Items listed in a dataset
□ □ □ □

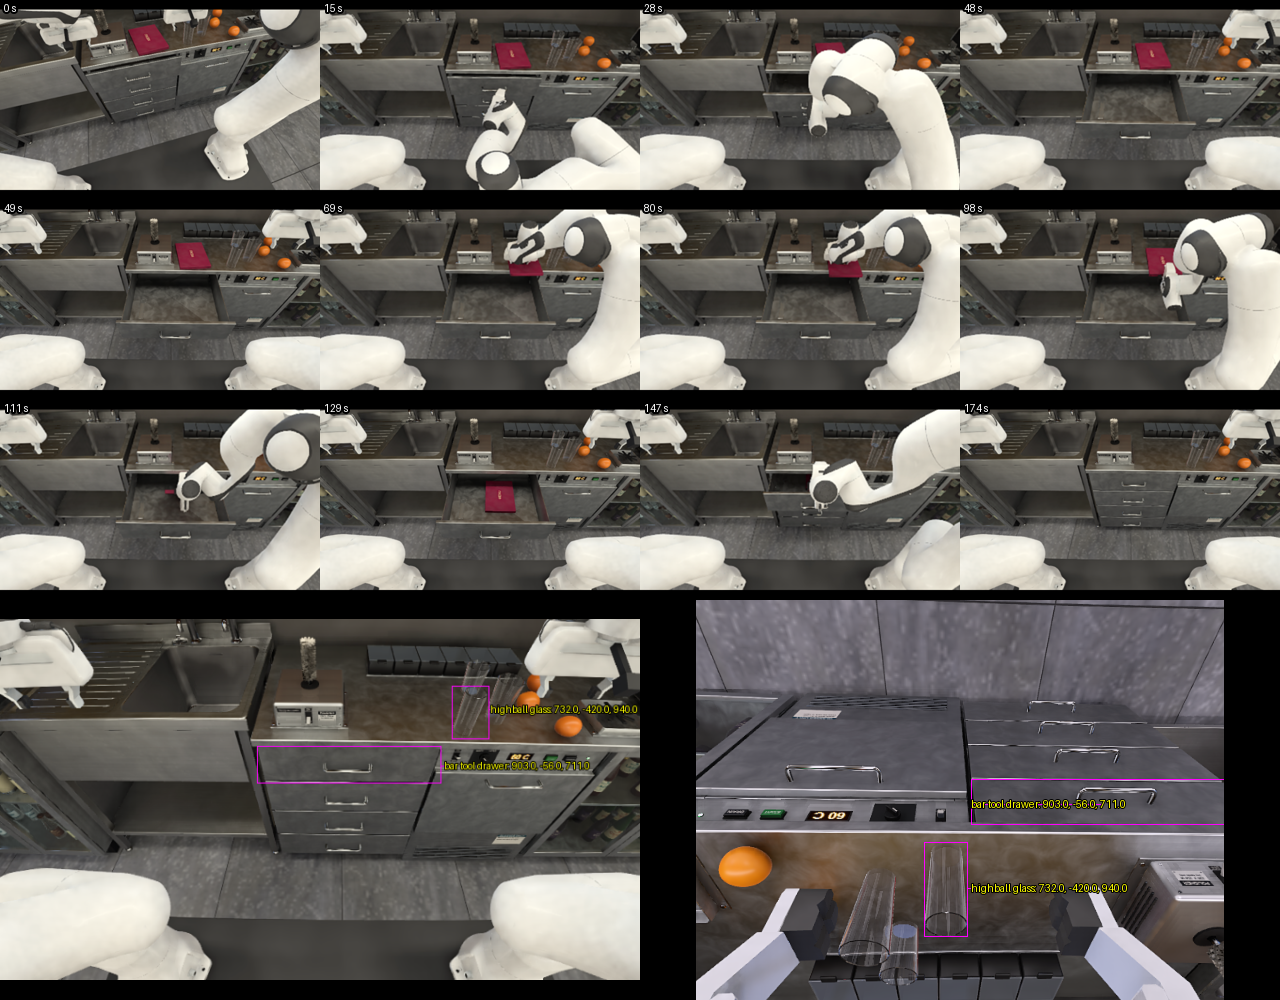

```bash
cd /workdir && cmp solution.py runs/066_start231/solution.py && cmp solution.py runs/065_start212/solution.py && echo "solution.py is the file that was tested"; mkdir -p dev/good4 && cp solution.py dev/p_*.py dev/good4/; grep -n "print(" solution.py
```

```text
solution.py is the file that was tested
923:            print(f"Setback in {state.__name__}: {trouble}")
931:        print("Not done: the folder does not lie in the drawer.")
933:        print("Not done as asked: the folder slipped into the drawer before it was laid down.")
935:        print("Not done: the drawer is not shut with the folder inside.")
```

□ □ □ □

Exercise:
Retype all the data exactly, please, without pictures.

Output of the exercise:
```bash
cd /workdir && cmp solution.py runs/066_start231/solution.py && cmp solution.py runs/065_start212/solution.py && echo "solution.py is the file that was tested"; mkdir -p dev/good4 && cp solution.py dev/p_*.py dev/good4/; grep -n "print(" solution.py
```

```text
solution.py is the file that was tested
923:            print(f"Setback in {state.__name__}: {trouble}")
931:        print("Not done: the folder does not lie in the drawer.")
933:        print("Not done as asked: the folder slipped into the drawer before it was laid down.")
935:        print("Not done: the drawer is not shut with the folder inside.")
```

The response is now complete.